IV. Applicability to Contracts at or Below the Simplified Acquisition Threshold and for Commercial Items, Including Commercially Available Off-the-Shelf Items

This case does not add any new provisions or clauses or impact any existing provisions or clauses.

V. Regulatory Flexibility Act

The Regulatory Flexibility Act does not apply to this rule because this final rule does not constitute a significant DFARS revision within the meaning of FAR 1.501-1, and 41 U.S.C. 1707 does not require publication for public comment.

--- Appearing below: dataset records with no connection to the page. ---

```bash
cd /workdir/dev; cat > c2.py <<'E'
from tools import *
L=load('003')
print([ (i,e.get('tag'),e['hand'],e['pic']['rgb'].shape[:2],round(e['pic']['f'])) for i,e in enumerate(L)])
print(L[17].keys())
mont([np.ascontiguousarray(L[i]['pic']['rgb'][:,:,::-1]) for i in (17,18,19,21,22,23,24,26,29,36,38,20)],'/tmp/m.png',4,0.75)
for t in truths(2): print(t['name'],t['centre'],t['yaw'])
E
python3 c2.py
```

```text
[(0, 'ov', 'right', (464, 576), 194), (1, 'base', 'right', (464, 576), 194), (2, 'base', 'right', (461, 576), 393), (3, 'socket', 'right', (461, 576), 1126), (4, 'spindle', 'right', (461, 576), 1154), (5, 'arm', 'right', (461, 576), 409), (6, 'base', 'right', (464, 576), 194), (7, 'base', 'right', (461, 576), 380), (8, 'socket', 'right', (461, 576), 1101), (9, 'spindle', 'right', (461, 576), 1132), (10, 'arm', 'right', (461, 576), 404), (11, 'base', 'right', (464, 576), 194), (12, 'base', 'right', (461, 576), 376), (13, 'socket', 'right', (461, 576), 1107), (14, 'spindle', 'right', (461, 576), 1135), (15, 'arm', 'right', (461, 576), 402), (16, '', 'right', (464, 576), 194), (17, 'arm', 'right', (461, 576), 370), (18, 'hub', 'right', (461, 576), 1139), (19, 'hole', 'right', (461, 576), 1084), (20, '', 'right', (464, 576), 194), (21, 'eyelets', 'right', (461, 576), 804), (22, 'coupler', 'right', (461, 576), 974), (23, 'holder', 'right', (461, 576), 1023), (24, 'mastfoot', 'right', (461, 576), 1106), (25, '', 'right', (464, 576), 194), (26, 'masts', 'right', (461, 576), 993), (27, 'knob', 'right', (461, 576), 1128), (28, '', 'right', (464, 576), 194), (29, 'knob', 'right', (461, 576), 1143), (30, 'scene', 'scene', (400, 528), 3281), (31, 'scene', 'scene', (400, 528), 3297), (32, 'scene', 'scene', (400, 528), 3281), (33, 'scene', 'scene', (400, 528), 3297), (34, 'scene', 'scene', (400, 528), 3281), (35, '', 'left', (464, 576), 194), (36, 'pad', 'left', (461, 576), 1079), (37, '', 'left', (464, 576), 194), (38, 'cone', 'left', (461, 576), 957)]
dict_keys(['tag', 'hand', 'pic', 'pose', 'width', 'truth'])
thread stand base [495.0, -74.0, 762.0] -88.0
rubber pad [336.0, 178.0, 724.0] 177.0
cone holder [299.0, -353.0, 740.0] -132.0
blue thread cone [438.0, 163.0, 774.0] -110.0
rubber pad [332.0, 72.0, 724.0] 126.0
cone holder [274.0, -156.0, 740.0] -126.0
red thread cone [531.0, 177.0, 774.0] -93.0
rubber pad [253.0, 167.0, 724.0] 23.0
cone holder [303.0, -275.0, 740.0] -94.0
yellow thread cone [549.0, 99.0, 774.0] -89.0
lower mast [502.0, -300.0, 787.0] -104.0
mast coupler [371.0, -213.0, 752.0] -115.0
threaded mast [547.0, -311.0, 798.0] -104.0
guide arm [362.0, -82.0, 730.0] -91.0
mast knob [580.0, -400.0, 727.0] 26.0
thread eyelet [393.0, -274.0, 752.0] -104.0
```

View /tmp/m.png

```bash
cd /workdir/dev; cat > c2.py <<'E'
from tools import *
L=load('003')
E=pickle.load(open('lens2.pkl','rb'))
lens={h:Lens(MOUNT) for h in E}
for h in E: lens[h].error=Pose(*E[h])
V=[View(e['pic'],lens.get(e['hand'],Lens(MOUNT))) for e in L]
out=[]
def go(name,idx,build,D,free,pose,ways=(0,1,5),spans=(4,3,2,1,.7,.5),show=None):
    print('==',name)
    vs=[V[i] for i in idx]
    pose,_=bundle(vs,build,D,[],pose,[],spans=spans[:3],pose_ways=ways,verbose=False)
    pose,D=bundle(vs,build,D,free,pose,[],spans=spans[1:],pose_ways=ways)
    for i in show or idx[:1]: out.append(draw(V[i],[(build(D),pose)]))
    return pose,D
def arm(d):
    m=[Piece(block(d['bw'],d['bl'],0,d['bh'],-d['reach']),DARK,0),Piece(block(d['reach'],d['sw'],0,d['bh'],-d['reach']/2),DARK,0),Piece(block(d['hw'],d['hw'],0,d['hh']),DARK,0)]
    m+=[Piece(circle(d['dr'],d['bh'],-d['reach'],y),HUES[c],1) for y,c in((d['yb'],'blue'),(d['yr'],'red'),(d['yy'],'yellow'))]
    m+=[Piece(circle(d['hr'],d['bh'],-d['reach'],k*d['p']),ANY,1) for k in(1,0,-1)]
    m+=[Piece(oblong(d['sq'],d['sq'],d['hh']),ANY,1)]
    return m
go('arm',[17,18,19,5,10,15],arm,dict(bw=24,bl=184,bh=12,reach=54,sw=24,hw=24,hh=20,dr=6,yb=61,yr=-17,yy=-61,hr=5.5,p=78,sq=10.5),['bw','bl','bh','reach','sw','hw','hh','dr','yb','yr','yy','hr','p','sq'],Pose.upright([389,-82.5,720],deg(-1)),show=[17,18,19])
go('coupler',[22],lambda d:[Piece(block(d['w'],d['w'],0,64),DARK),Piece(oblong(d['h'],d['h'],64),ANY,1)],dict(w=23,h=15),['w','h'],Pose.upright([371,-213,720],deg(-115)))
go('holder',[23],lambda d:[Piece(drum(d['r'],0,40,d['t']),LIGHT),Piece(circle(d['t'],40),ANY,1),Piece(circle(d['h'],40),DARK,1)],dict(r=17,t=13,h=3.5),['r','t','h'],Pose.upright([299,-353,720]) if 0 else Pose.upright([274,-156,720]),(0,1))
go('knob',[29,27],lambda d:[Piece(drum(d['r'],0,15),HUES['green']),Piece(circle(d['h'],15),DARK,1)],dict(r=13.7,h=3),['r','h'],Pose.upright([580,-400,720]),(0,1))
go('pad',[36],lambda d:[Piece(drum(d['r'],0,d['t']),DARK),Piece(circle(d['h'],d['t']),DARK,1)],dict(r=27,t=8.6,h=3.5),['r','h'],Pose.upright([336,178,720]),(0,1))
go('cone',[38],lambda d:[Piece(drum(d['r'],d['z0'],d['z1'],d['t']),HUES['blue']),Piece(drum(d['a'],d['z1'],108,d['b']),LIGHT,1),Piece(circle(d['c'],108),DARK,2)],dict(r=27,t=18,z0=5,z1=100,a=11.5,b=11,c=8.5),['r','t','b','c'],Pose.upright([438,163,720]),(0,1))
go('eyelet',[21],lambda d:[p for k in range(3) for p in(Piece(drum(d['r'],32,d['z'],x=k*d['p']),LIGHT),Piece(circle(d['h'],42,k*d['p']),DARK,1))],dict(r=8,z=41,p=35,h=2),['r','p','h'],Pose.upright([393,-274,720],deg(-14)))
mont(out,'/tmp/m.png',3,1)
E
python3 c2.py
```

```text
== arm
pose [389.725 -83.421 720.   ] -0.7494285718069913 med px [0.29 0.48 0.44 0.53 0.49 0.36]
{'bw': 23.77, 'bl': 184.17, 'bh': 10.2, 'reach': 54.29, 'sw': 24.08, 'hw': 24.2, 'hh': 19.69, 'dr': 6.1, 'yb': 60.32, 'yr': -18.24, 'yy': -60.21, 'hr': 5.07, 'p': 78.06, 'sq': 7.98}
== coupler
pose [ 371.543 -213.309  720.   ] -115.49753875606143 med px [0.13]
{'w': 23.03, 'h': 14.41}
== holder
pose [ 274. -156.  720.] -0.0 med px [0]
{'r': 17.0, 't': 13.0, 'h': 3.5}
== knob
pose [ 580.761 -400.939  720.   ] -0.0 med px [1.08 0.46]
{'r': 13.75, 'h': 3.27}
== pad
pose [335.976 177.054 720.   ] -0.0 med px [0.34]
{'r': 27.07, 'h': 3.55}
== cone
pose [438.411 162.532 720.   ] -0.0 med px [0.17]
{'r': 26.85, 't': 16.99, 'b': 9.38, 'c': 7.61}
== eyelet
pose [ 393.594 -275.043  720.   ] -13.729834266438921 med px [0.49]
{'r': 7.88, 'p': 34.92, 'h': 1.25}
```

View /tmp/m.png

VI. Paperwork Reduction Act

The rule does not contain any information collection requirements that require the approval of the Office of Management and Budget under the Paperwork Reduction Act (44 U.S.C. chapter 35).

List of Subjects in 48 CFR Part 202

Government procurement.

Jennifer L. Hawes,

Editor, Defense Acquisition Regulations System.

Therefore, 48 CFR part 202 is amended as follows:

PART 202--DEFINITIONS OF WORDS AND TERMS

1. The authority citation for 48 CFR part 202 continues to read as follows:

Authority: 41 U.S.C. 1303 and 48 CFR chapter 1.

202.101 [Amended]

2. Amend section 202.101 by removing the definition of “Simplified acquisition threshold”.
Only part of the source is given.